Here are some guidelines to follow to choose the most appropriate store for placing directory information (usually requested as a schema extension, with additions of attributes and/or classes)
If a schema change is required for an enterprise-wide application, such as Exchange Server that has a major integration (effect’s most objects in the forest) and required interaction with security principals the change probably has to take place in the main forest.
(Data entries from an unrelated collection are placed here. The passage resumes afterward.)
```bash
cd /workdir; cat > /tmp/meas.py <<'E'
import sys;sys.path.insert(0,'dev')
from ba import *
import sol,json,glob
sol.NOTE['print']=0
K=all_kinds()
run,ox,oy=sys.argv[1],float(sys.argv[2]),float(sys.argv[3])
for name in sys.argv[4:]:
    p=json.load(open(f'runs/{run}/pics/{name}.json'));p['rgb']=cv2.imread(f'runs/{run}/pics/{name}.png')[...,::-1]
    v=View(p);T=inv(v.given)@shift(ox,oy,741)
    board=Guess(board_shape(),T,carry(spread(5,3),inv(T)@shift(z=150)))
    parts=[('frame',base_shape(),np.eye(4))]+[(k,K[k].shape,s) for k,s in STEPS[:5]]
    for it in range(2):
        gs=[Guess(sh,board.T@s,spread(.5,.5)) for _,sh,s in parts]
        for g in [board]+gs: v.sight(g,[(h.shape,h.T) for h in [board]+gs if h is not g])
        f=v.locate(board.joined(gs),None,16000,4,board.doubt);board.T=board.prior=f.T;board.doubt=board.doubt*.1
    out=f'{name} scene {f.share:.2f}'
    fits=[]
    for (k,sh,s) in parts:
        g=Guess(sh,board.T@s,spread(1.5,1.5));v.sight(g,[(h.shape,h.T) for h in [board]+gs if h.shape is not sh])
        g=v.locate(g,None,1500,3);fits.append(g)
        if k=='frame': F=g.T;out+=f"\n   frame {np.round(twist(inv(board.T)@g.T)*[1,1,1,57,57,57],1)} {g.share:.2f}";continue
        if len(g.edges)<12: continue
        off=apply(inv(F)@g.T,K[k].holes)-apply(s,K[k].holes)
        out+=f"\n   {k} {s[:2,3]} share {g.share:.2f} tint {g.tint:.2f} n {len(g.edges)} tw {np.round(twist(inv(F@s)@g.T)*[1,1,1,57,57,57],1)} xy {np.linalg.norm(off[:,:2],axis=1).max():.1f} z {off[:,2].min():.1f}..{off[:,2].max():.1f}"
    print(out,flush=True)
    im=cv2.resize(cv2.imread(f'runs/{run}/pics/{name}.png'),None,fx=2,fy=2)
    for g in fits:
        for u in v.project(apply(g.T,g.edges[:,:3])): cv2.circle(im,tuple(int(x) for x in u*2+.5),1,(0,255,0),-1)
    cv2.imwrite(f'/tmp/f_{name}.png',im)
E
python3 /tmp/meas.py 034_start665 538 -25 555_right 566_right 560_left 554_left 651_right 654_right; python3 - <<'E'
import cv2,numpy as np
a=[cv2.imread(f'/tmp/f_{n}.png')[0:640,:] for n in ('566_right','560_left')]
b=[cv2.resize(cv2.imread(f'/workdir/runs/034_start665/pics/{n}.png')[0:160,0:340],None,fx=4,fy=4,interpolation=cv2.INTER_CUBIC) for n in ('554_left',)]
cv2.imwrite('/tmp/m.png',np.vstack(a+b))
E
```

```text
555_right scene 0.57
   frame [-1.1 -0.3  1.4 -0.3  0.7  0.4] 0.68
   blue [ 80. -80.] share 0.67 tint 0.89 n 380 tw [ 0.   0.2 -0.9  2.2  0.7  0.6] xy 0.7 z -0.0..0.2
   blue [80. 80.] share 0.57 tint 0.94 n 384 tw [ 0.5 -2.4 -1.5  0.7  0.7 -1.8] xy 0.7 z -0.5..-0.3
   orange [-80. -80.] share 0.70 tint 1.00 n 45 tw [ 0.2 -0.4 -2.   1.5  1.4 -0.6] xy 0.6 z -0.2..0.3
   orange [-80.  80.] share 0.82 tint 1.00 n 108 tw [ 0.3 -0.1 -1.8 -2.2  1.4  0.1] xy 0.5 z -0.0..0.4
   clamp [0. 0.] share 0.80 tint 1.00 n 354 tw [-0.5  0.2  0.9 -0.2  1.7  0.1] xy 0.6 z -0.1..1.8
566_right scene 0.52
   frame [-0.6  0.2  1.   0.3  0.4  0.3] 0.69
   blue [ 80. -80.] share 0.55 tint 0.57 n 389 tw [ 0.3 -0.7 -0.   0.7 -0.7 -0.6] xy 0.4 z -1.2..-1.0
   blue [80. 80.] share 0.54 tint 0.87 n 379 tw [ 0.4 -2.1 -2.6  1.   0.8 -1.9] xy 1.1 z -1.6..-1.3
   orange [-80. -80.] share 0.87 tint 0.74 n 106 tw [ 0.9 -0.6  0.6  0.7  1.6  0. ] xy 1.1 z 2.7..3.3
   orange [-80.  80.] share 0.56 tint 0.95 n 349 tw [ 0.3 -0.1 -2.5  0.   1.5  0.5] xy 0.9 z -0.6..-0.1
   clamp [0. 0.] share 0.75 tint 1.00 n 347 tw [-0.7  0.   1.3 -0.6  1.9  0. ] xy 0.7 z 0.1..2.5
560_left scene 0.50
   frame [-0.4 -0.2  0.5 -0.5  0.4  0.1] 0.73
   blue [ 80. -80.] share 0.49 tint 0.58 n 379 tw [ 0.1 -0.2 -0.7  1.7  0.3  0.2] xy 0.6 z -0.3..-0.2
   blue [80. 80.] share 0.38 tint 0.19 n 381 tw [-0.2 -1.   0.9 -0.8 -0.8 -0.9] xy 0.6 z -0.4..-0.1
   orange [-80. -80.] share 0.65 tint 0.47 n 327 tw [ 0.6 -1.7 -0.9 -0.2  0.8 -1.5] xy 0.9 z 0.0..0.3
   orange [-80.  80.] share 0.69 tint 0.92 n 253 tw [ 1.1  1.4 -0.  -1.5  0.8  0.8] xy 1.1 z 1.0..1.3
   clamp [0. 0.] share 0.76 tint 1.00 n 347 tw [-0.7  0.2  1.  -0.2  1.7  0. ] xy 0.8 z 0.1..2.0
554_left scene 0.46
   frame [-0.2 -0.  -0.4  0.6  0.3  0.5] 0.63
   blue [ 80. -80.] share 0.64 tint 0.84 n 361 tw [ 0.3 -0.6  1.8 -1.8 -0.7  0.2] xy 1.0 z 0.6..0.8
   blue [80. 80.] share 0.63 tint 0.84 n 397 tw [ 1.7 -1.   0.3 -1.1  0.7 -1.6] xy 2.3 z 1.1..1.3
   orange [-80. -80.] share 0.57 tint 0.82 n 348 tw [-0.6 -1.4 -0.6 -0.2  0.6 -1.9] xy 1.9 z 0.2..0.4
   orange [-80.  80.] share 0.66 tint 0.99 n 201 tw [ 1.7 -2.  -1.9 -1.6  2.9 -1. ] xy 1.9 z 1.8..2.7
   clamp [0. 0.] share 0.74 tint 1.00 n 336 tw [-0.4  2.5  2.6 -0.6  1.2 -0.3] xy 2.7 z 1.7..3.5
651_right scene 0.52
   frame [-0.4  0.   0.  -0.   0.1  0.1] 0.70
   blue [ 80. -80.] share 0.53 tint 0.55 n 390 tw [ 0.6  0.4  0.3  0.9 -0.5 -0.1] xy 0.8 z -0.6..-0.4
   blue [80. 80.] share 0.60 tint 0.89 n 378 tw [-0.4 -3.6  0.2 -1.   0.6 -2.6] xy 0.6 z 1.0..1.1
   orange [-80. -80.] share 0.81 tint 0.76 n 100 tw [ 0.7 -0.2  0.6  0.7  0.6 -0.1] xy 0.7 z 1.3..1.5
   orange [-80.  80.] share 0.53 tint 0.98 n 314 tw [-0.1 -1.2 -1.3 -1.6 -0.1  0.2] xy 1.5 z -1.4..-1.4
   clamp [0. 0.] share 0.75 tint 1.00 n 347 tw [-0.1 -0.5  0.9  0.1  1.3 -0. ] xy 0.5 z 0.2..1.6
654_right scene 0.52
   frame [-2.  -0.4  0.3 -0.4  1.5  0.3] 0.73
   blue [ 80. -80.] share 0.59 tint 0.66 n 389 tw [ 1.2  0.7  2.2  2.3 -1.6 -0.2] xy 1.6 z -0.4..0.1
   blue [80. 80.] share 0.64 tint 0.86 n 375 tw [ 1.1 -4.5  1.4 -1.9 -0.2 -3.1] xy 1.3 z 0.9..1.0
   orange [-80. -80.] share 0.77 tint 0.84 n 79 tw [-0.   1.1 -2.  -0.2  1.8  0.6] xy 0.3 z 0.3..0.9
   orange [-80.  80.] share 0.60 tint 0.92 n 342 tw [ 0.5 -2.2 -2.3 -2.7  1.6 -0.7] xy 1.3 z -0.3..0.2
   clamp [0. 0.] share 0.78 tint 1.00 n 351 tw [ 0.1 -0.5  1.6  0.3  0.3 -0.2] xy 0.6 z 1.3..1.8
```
However, if the schema change is required for an application that a small population of the organization will use, You should determine whether deploying a such global change to satisfy the needs of this small population of the organization is warranted, in addition you should analyze whether the schema change is a long-term or short-term requirement, also if the data to be hosted in the directory is frequently changing, or is already hosted in a different format with in the forest,
You should consider an alternative directory store, such as a specific application directory using Active Directory Lightweight Directory Services (AD LDS) to support applications that depend on schema extensions that are not desirable in the AD DS directory— for one or more reasons such as schema extensions that only are useful to a single application or only required on a short-term basis.
The following table supports the process to determine the most appropriate directory information store for a particular application/schema extension.
Description |
Points |
A small population of the organization will benefit/use the schema extension, less than 40% | 2 points |
Schema extension are deployed on short-term basis, application/system lifecycle equal to/or less than 2 years | 2 points |
Schema extension will host data already available in AD DS | 8 points |
Schema extension will store more than 256k on a single object | 3 points |
Schema extension will introduce none-optimizeable LDAP queries | 4 points |
Schema extension OIDs can’t be verified | 12 points |
If the schema extension qualifies for more than 3 points above, I advised to choose Active Directory Lightweight Directory Services (AD LDS) as the directory information store over Active Directory Domain Services (AD DS).